John Agresto, former president of St. John's University, posits that the decline of the humanities is "less a murder than a suicide" and suggests that our survival depends on a "return" to a "Great Books" curriculum (such as that taught at St. John's). What's "ruined" the humanities, according to Agresto, is "hyperspecialization" and, especially, critical theory which he claims, "limit[s] students' free inquiry" by committing such travesties as "portray[ing] the founding fathers as mere 'white racists.'"  Next comes the usual "let's go back" argument, calling for us to return "to an older mode of instruction, and instilling critical thinking skills." The article posits that there was a time when the liberal arts were a 'gift' given to everyone," evoking an imagined golden age of "classic liberal arts instruction . . . in which a cat may look at a king." 

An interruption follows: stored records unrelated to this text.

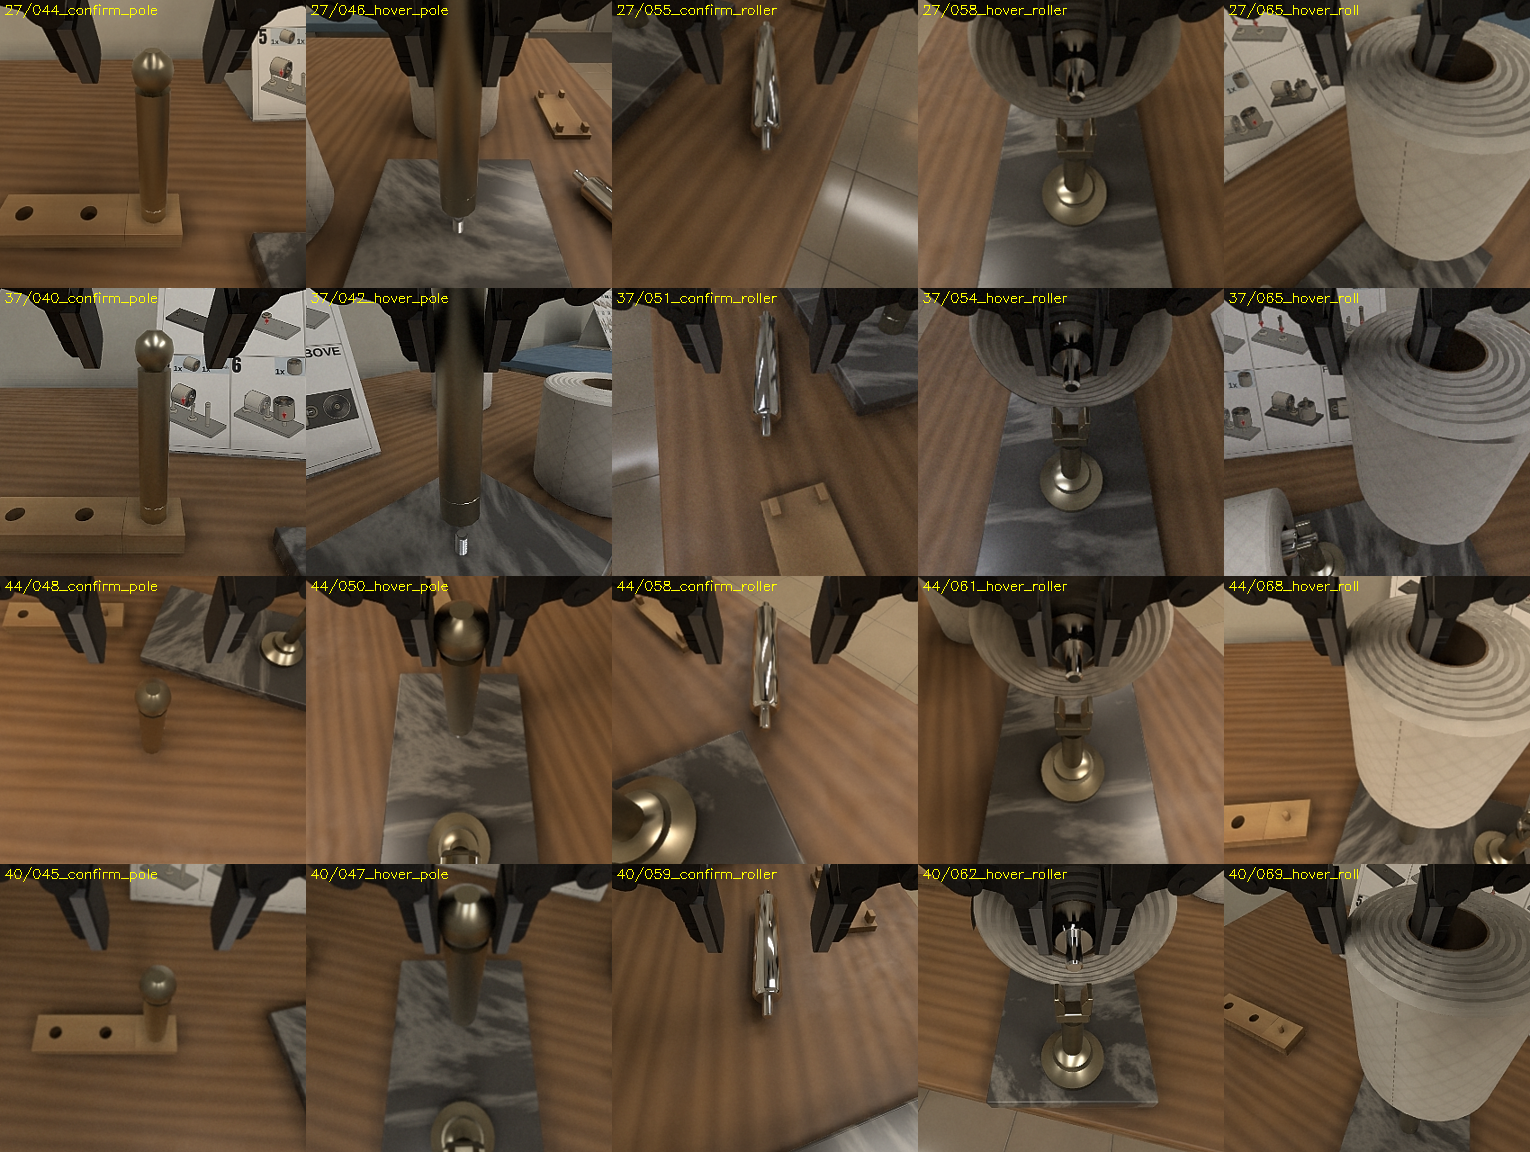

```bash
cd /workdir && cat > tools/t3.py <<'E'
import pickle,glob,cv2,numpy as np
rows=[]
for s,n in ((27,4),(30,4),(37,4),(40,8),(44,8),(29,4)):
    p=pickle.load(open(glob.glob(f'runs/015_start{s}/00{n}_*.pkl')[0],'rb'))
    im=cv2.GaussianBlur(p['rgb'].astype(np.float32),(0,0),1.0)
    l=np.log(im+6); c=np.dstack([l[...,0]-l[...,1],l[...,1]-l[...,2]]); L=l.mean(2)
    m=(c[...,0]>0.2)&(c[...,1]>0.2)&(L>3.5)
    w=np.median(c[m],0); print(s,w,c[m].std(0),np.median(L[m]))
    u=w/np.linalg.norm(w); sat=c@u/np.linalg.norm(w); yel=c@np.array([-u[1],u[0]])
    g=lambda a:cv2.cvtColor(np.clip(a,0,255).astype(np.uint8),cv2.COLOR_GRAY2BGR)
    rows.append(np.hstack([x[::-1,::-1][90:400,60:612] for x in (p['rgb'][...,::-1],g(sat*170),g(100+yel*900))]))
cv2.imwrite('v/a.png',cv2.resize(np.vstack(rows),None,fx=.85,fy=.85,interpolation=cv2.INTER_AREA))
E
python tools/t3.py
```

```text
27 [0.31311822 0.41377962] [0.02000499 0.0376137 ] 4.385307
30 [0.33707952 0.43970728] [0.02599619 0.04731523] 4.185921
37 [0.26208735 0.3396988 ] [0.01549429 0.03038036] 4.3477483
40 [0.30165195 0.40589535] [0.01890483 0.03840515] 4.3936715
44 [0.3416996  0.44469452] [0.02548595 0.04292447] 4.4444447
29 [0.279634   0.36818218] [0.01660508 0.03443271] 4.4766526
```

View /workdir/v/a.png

I'm still trying to make sense of bashing "critical" in one breath (Critical Theory=Bad) while praising it in the next  (Critical Thinking=Good).  To be sure, it is overly simplistic to portray the founding fathers as "mere white racists," when historical contexts and those who function within them are highly complex, always have been and always will be. There's always more to the story than just one facet.  (I would add, despite being taught by a good many critical theorists myself, I was never taught to interpret history in the simplistic manner suggested here--my learning was far more nuanced than that, and thus this characterization of critical theory as a "limit on free thinking" reads to me like a caricature.)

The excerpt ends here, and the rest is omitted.